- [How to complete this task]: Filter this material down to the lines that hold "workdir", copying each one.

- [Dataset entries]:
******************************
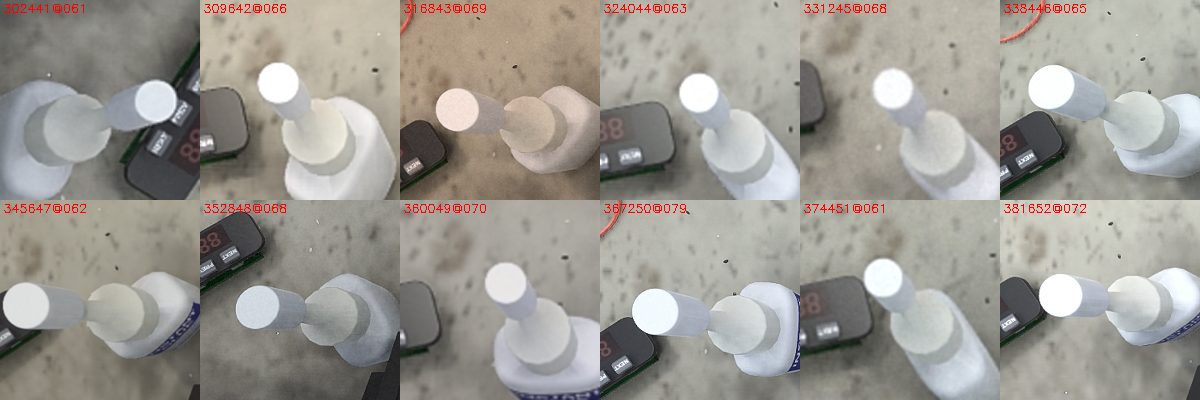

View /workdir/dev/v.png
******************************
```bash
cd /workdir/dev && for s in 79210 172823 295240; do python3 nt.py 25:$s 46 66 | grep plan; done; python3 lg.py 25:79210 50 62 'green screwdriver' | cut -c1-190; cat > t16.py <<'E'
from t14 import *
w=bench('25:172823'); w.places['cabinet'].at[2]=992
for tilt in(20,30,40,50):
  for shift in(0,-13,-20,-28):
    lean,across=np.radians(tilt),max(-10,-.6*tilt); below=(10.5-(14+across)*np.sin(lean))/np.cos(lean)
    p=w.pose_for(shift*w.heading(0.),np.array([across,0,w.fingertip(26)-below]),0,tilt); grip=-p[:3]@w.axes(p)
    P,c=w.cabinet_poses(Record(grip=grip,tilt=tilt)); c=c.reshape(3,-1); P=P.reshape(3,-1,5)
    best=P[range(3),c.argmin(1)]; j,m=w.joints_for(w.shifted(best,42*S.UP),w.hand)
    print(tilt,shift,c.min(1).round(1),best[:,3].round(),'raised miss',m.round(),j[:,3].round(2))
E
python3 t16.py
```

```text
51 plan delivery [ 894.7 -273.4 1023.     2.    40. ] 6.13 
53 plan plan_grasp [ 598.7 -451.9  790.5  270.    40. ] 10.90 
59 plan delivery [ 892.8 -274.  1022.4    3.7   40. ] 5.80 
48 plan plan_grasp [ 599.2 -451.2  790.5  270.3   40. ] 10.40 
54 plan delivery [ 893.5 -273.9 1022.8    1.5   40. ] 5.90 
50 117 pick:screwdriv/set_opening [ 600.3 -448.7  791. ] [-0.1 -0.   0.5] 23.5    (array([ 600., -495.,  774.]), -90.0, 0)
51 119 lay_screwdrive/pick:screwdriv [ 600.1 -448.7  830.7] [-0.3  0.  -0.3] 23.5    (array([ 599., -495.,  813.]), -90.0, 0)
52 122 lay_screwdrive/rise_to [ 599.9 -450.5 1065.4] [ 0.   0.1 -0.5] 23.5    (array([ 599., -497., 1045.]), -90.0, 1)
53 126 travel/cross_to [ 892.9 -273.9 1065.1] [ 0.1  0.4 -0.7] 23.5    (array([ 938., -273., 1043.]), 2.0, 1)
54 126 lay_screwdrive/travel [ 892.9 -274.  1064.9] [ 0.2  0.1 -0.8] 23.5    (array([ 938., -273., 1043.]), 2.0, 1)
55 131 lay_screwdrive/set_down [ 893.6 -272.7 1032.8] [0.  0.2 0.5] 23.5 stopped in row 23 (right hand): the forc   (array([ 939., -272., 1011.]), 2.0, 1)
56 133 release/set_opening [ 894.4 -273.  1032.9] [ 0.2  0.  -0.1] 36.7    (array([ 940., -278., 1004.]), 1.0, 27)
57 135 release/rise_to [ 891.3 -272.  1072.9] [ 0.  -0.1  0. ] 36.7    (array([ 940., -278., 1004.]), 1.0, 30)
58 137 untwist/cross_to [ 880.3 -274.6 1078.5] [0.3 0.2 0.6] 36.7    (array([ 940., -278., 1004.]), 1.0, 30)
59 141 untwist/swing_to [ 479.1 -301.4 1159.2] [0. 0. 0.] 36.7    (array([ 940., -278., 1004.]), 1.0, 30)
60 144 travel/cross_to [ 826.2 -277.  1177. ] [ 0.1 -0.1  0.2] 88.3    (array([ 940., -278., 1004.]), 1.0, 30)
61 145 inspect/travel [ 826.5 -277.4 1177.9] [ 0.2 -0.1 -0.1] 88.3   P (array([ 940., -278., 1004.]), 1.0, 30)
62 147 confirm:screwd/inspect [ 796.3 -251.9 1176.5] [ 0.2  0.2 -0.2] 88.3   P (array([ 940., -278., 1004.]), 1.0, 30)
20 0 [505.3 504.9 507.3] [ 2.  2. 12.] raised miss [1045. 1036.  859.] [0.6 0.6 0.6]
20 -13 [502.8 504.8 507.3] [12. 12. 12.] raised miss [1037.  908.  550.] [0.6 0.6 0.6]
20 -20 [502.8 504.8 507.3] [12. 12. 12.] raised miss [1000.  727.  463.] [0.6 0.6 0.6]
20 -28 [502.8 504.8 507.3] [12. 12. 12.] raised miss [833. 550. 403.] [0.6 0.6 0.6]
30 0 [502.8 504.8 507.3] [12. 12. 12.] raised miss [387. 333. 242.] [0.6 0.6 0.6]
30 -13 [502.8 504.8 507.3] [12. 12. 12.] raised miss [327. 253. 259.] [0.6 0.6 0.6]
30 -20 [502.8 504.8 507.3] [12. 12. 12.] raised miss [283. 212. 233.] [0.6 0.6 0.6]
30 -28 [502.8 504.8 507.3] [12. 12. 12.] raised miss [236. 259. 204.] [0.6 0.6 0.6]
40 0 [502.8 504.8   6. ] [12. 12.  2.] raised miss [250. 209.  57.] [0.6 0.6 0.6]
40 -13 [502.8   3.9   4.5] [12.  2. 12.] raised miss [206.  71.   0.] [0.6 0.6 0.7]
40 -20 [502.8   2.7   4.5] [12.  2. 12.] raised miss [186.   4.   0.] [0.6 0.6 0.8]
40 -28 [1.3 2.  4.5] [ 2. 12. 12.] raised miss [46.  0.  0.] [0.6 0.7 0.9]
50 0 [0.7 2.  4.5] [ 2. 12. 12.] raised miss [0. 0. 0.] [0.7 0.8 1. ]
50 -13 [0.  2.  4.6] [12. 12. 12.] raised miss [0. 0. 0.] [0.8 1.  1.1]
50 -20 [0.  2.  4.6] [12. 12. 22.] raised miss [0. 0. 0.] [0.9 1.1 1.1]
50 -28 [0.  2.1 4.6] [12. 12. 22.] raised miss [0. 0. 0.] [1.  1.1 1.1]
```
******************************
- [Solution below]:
View /workdir/dev/v.png
cd /workdir/dev && for s in 79210 172823 295240; do python3 nt.py 25:$s 46 66 | grep plan; done; python3 lg.py 25:79210 50 62 'green screwdriver' | cut -c1-190; cat > t16.py <<'E'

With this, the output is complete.